Sleep for seniors: Insomnia isn't inevitable - KTTC Rochester, Austin, Mason City News, Weather and Sports

Sleep for seniors: Insomnia isn't inevitable

Having difficulty getting to sleep and staying asleep (insomnia) is common as you get older. But that doesn't mean insomnia can't be avoided. Explore what could be causing your sleeping difficulties. Once you've figured out what's causing your insomnia, there's plenty you can do to get a good night's rest.

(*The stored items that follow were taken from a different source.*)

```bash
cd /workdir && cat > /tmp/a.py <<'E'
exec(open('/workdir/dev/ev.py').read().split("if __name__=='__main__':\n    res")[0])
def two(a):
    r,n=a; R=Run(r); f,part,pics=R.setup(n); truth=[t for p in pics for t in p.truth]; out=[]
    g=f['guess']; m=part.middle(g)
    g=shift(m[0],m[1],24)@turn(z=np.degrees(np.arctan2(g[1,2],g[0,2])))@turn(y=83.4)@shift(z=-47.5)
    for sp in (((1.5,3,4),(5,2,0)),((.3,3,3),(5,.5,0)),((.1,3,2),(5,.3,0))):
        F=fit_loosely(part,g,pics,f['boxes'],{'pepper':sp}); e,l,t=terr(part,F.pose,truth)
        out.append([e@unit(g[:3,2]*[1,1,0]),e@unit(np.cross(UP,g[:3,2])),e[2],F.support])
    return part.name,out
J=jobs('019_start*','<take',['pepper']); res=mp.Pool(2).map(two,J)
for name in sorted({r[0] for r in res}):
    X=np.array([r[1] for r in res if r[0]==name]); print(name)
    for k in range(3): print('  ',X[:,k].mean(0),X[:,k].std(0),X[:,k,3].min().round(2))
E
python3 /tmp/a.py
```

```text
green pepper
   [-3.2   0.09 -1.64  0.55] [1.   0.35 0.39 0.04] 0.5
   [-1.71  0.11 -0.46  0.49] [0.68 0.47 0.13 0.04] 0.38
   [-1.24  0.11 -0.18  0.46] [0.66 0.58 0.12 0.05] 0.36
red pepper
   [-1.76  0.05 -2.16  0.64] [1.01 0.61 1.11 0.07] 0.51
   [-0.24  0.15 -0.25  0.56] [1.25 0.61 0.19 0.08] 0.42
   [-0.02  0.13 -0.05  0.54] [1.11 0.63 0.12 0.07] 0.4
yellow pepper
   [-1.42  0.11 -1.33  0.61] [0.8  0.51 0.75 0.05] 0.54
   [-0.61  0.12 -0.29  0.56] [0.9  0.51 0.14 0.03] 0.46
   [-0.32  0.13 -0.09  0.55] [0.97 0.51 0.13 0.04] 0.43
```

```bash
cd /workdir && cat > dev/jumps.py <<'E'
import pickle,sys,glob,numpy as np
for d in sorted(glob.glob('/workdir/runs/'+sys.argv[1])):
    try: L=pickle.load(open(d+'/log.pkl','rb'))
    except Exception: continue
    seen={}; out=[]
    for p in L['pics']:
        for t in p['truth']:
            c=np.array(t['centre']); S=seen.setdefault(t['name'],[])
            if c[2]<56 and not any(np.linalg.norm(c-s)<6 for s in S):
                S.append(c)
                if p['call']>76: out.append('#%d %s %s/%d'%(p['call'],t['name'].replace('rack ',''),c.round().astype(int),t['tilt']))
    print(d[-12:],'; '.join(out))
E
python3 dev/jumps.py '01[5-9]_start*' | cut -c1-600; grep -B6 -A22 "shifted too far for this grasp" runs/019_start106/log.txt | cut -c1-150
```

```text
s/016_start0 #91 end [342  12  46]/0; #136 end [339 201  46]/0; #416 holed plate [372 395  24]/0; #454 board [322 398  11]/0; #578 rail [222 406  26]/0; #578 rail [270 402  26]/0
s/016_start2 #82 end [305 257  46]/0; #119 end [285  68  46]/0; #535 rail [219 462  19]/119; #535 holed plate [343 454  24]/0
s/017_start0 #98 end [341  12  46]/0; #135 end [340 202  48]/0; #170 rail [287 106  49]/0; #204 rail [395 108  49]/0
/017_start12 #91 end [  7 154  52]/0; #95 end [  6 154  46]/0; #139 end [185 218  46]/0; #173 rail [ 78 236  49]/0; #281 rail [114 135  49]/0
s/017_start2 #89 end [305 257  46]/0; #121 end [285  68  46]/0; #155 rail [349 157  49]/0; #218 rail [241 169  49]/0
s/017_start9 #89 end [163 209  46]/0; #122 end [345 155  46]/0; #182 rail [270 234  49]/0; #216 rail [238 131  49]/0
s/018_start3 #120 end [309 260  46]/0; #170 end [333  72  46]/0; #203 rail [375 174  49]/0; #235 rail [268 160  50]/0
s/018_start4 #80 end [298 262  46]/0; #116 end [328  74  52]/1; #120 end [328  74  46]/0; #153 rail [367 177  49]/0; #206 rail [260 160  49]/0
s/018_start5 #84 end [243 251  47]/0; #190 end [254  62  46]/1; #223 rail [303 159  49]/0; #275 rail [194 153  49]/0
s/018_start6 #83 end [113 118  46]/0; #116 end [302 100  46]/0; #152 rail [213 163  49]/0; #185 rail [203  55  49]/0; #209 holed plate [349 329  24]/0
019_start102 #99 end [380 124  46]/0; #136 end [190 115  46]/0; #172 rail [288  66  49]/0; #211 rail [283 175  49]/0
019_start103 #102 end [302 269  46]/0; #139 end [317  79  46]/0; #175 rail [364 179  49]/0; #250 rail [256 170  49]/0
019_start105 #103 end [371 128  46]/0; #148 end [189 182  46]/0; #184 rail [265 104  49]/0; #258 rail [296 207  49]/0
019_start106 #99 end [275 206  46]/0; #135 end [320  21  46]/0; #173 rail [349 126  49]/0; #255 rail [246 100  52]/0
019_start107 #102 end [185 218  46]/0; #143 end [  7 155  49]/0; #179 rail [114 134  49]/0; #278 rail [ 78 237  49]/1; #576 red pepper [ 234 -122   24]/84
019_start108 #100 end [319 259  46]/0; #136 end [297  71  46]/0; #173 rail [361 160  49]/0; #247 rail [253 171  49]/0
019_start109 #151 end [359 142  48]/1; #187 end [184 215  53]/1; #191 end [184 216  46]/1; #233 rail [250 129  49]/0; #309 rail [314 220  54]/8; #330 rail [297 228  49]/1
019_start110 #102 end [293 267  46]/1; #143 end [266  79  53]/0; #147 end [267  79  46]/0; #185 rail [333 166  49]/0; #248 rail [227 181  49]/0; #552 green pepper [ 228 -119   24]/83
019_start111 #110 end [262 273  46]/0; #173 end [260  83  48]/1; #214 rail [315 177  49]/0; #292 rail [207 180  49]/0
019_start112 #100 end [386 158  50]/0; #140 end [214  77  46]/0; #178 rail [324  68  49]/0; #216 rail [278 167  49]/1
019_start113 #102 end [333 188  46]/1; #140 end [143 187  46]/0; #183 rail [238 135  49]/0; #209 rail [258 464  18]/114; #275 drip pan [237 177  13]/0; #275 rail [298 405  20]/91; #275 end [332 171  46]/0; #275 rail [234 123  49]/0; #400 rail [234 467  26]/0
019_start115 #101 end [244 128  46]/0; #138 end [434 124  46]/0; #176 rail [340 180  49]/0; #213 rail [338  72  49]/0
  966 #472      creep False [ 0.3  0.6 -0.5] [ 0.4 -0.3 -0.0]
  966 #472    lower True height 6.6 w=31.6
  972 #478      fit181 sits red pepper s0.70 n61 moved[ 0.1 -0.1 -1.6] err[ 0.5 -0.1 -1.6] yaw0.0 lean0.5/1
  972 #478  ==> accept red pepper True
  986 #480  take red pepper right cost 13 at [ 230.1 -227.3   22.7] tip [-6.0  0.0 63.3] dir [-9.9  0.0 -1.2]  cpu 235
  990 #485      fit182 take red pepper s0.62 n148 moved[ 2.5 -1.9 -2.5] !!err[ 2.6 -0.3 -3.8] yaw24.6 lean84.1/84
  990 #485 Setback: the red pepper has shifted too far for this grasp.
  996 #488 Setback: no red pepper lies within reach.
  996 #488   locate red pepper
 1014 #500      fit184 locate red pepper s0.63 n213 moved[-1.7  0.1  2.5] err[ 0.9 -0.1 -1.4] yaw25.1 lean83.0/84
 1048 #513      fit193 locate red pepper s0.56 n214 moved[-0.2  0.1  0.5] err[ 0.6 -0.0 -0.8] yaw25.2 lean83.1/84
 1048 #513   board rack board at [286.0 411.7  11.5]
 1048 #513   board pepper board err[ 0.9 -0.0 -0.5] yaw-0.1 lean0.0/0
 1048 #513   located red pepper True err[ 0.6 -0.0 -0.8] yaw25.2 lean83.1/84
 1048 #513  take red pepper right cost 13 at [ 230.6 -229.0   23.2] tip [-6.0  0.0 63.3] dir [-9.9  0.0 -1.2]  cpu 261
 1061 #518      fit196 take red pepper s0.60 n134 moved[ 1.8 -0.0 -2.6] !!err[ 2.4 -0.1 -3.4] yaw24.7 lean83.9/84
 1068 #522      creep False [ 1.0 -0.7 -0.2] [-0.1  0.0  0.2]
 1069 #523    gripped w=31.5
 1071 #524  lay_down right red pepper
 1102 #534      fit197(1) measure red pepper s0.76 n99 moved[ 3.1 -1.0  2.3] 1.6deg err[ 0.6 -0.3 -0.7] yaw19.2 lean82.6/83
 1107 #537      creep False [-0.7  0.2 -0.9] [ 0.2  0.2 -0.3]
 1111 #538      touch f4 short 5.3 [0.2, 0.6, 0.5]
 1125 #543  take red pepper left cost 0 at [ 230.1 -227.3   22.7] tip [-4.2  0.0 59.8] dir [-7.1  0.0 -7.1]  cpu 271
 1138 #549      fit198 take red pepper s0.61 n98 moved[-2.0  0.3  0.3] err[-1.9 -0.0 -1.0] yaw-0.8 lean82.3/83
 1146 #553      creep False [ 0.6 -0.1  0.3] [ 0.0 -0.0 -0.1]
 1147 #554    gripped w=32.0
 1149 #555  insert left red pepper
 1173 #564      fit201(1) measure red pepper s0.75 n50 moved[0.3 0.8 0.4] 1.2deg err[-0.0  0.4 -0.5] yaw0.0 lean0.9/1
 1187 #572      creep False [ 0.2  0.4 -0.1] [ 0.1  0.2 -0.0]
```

As you age, your body secretes smaller amounts of key substances that help your body decide when to sleep and when to wake up. Levels of growth hormone, which promotes deep sleep, and melatonin, which regulates your sleeping and waking cycle, decrease as you age. As a result, your circadian rhythm - the internal clock that tells you to go to sleep at night and wake up in the morning - changes. You might find yourself going to bed earlier and waking up earlier.

However, you still need the same amount of sleep as you did when younger, about seven to eight hours a night. Some health conditions, and the medications you're taking, may contribute to sleeplessness.

Lifestyle changes: As your responsibilities and daily activities change, your body adjusts accordingly. You might not get as much exercise as you did in the past. Being in a more rested state during the day means that your body doesn't feel the need to sleep like it used to. If your doctor says it's OK, increase your daily activities, for example, by taking a walk or spending more time in the garden.

Do your exercising during the day, or at least more than two hours before you go to bed. Exercise increases your core temperature, making it harder to fall asleep.

You might not spend enough time outdoors these days. Sunlight helps keep your body's circadian rhythm working appropriately. In general, you need about two hours of bright-light exposure each day to help your body gauge when to sleep and when to wake up. If you can't get outside to enjoy the sunshine, talk to your doctor about a light box - a box that emits a bright light that mimics the light given by the sun.

With more indoor time and less activity, you might find it tempting to nap during the day. If you nap for more than 20 minutes, you could find yourself having more trouble getting to sleep at night.
Cut down on caffeine and alcohol to encourage more restful sleep.